«Allons-y!», «Let's climb!»... Bras dessus, bras dessous, 82 stars et femmes du cinéma, Cate Blanchett et Agnès Varda en tête, ont réclamé samedi «l'égalité salariale» dans le septième art lors d'une montée des marches «100% féminine» pour le premier Festival de Cannes post-Weinstein.
Un événement inédit dans l'histoire du Festival, immortalisé par une photo réunissant Salma Hayek, Claudia Cardinale, Kristen Stewart, Marion Cotillard, Léa Seydoux et des dizaines d'autres actrices, ainsi que des productrices, monteuses, décoratrices, distributrices...
«Nous mettons au défi nos gouvernements et nos pouvoirs publics pour appliquer les lois sur l'égalité salariale», a déclaré la réalisatrice française Agnès Varda (Visages, villages), qui a pris la parole aux côtés de la star australienne et présidente du jury, Cate Blanchett, toute de noire vêtue.
«Nous mettons au défi nos institutions pour organiser activement la parité et la transparence dans les instances de décision. [...] Nous demandons l'équité et la réelle diversité dans nos environnements professionnels», ont-elles lu sur le tapis rouge, l'une en anglais, l'autre en français.
Elles étaient 82 sur le tapis rouge, comme les 82 films réalisés par des femmes invitées en compétition depuis la première édition.
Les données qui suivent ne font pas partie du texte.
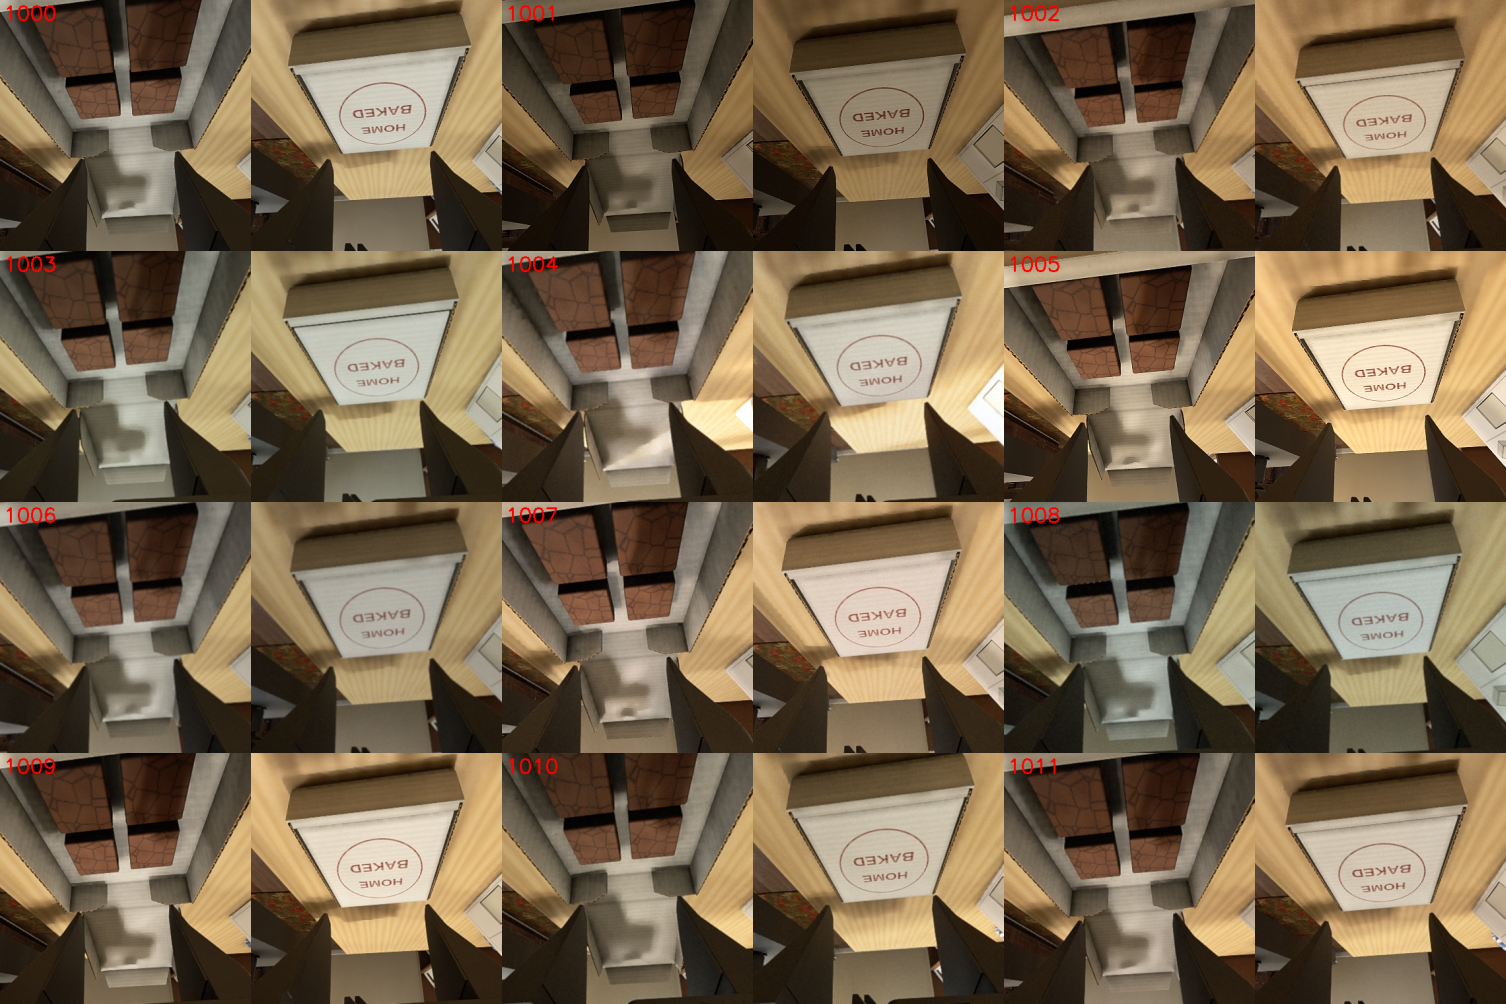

Soit moins de 5% en plus de 70 ans d'existence.
«Les femmes ne sont pas minoritaires dans le monde et pourtant notre industrie dit le contraire», ont encore souligné Cate Blanchett et Agnès Varda, dans ce discours militant. «Il est temps que toutes les marches de notre industrie nous soient accessibles. Allons-y!», ont-elles encore lancé.
Une action symbolique à l'initiative du collectif français 50/50 pour 2020 contre les inégalités dans le septième art et de Time's Up, pour aider les victimes de harcèlement sexuel après l'affaire Weinstein. Au sein du jury, la réalisatrice Ava DuVernay et Cate Blanchett font partie de Time's Up.
Face au séisme Weinstein, le Festival de Cannes avait jusqu'ici répondu de manière pragmatique, en distribuant un dépliant rappelant les peines maximales encourues pour harcèlement sexuel (trois ans de prison et 45 000 euros d'amende), avec un numéro de téléphone pour toute victime ou témoin.
Palme ex aequo
«On n'a pas encore les chiffres, mais il y a eu des appels», a affirmé samedi la secrétaire d'État française à l'Égalité femmes-hommes, Marlène Schiappa, en déplacement sur la Croisette. Cannes est «un endroit qui doit être sécurisé pour les femmes», a-t-elle insisté.
Le Festival avait envoyé un premier signal en faveur des femmes avec un choix de jury majoritairement féminin, mais s'est fait discret sur les questions de harcèlement ou de discrimination.
En plus de 70 ans, seule une réalisatrice, Jane Campion en 1993, a reçu une Palme d'or pour La leçon de piano, ex aequo avec le Chinois Chen Kaige. De son côté, Agnès Varda avait reçu une Palme d'honneur en 2015, un titre honorifique.
Hostile à toute discrimination positive, le Festival avait été critiqué pour avoir sélectionné seulement trois femmes cette année, même si elles sont bien plus nombreuses dans les sections parallèles.
Samedi soir avait lieu la projection du film de la première d'entre elles, la Française Eva Husson, «Les Filles du soleil, sur un bataillon de combattantes kurdes, avec l'actrice Golshifteh Farahani. Découverte avec le sulfureux Bang Gang sur des jeunes se livrant à des orgies, Eva Husson n'hésite pas à se définir comme féministe dans ses films.
Cette journée cannoise «100% féminine» sera suivie par des débats et engagements concrets dans les jours qui viennent.
Dimanche, la ministre française de la Culture Françoise Nyssen, qui a aussi monté les marches samedi soir, présentera, avec son homologue suédoise Alice Bah Kuhnke, un plan pour soutenir financièrement les jeunes réalisatrices du monde entier.
Lundi, une charte pour favoriser la diversité et la parité dans les festivals de cinéma sera signée par les trois hommes en charge des sélections cannoises.
L'autre film en compétition était 3 visages, qui devait être projeté en soirée en l'absence de son réalisateur, l'Iranien Jafar Panahi, à qui les autorités de Téhéran interdisent les déplacements à l'étranger.